Imbal hasil Treasury AS dengan tenor 30 tahun memperpanjang lonjakan kuartalan terbesarnya dalam lebih dari satu dekade. Obligasi Jerman bertenor 10 tahun naik menjadi 3% — level yang belum pernah terlihat sejak tahun 2011. Di Jepang, swap yang digunakan untuk bertaruh pada perubahan imbal hasil obligasi bertenor 10 tahun menyentuh 1% untuk pertama kalinya sejak Januari.
"Satu hal yang membuat saya khawatir adalah kecepatan aksi jual yang dapat mempengaruhi sentimen pasar," kata Alexandra Ivanova, seorang pengelola dana di Invesco.
Lonjakan imbal hasil AS, yang sekarang jauh lebih tinggi dibandingkan negara-negara lain, membuat dolar menguat dalam beberapa hari terakhir. Mata uang euro pun mencapai level terlemah dalam hampir satu tahun dan mendorong yen ke level 150 per dolar pada hari Selasa.
Volatilitas ini juga berdampak pada saham dan obligasi korporat. Indeks S&P 500 turun ke level terendah dalam empat bulan pada hari Selasa, sementara pengukur risiko kredit utama untuk perusahaan-perusahaan Eropa dengan peringkat sub-investment melonjak ke level tertinggi sejak Mei.
"Pergerakan ini mulai menimbulkan kekhawatiran di semua kelas aset," kata James Wilson, seorang pengelola dana di Jamieson Coote Bonds Pty di Melbourne. "Saat ini ada aksi mogok pembeli dan tidak ada yang ingin berhadapan dengan kenaikan imbal hasil, meskipun sudah mencapai level yang sangat oversold."
Obligasi global turun 3,5% pada tahun 2023 dan imbal hasil di seluruh dunia sekarang berada pada level yang hampir tidak terbayangkan pada awal tahun 2023. Aksi jual yang terjadi begitu eksterm, sehingga investor yang bullish pun terpaksa menyerah, dan memaksa bank-bank Wall Street untuk mengubah perkiraan mereka.

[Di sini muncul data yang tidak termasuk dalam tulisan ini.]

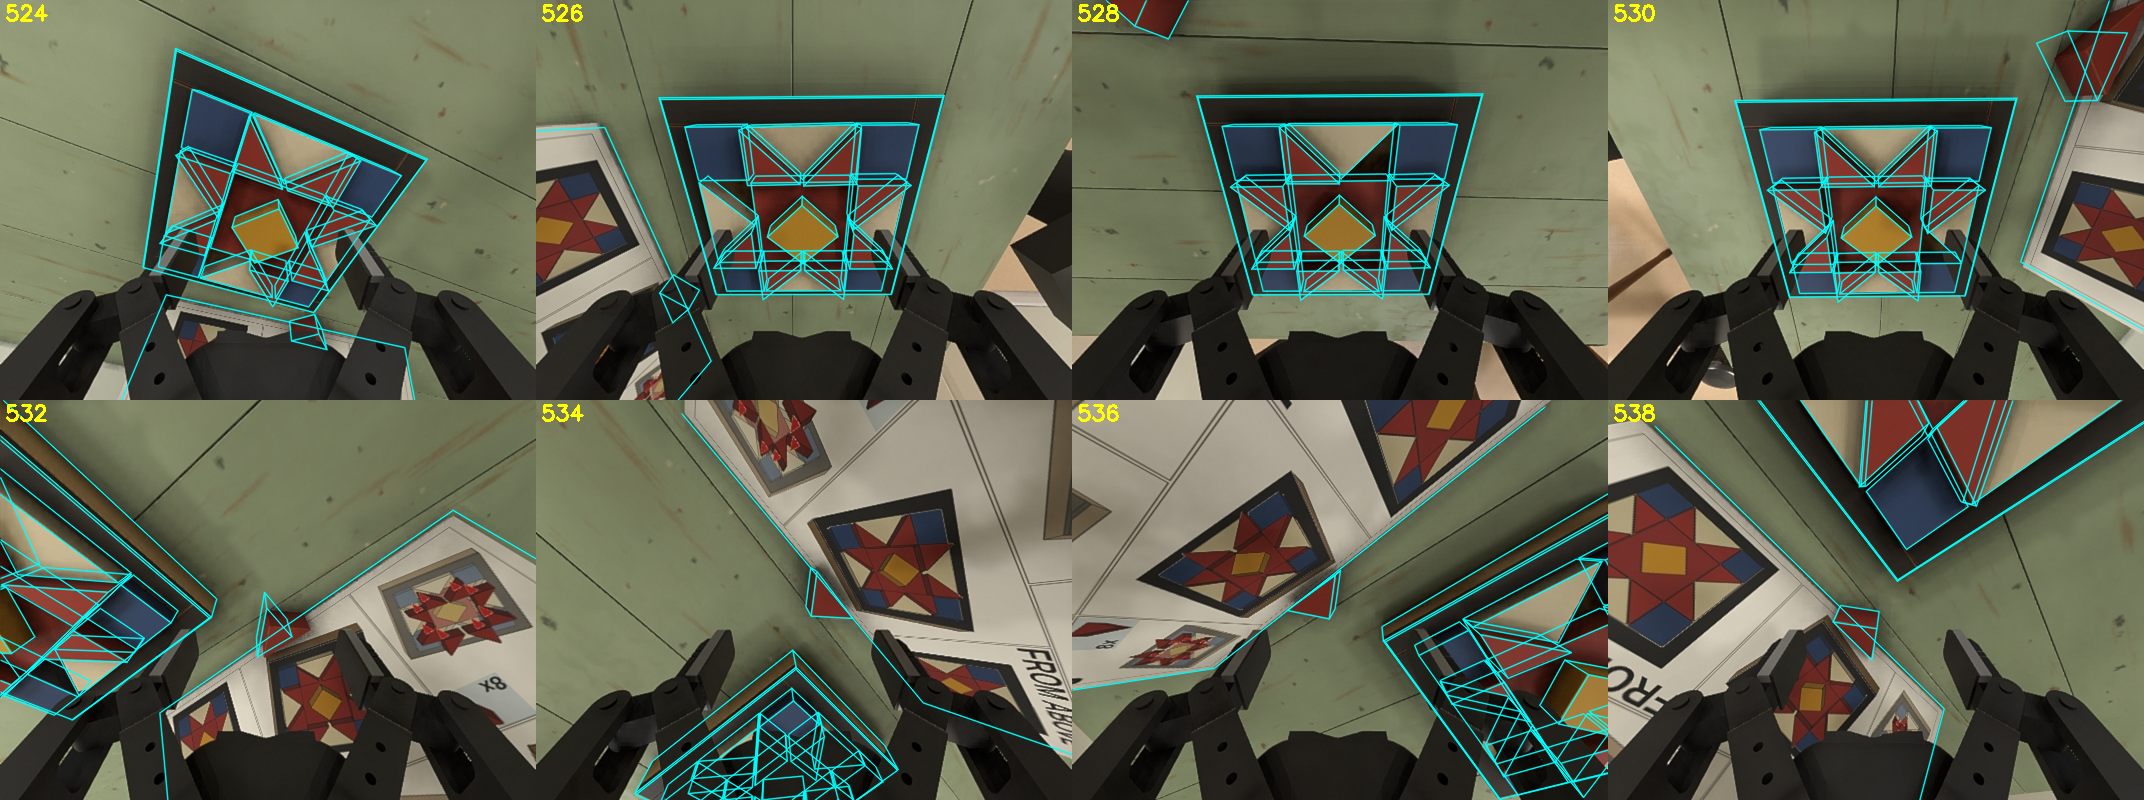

Pergerakan tajam ini mendorong ukuran volatilitas Treasury ke level tertinggi sejak Mei pada hari Selasa. Sementara korelasi antara ukuran sekuritas global Bloomberg dan indeks obligasi pemerintah AS melonjak ke level paling tinggi sejak Maret 2020.
Pasar-pasar negara berkembang juga merasakan dampaknya. Permintaan imbal hasil tambahan yang diminta oleh investor untuk memiliki obligasi dolar negara-negara berkembang dibandingkan Treasury melonjak ke level tertinggi dalam tiga bulan pada hari Selasa. Hal ini mendorong biaya pinjaman rata-rata hampir mencapai 9%.
"Durasi pasar-pasar negara berkembang yang panjang merupakan perdagangan yang menyakitkan bagi sebagian besar investor uang sungguhan," tulis analis Morgan Stanley, termasuk Min Dai, dalam catatan. Posisi semacam itu "meningkatkan kerentanan pasar, terutama jika tingkat suku bunga Treasury AS terus naik."
Namun, pasar Treasury jangka pendek masih terlihat menarik bagi sebagian orang. Penjualan surat utang 52 minggu yang diperbesar pada hari Selasa menarik rekor permintaan dari non-dealer, karena investor mengunci yield di atas 5% untuk tahun mendatang.
Tingkat imbal hasil saat ini akan "mengalihkan modal dari kelas aset yang lebih berisiko," kata Wilson dari Jamieson Coote. "Investor tidak perlu berpindah di spektrum risiko untuk menghasilkan return yang menarik."
Kekacauan ini juga telah mengirim imbal hasil riil, yang disebut sebagai real yield, ke level tertinggi dalam beberapa tahun. Dengan tingkat inflasi AS 10 tahun yang disesuaikan melampaui 2,4%, mencapai level-level yang tercapai pada tahun 2007.
"Berapa harga untuk imbal hasil 10 tahun AS jika ekonomi AS menunjukkan pertumbuhan normal? Jumlahnya jauh lebih tinggi dari 5% dan itulah yang akan terjadi," kata Peter Kinsella, kepala strategi FX global di Union Bancaire Privee Ubp SA.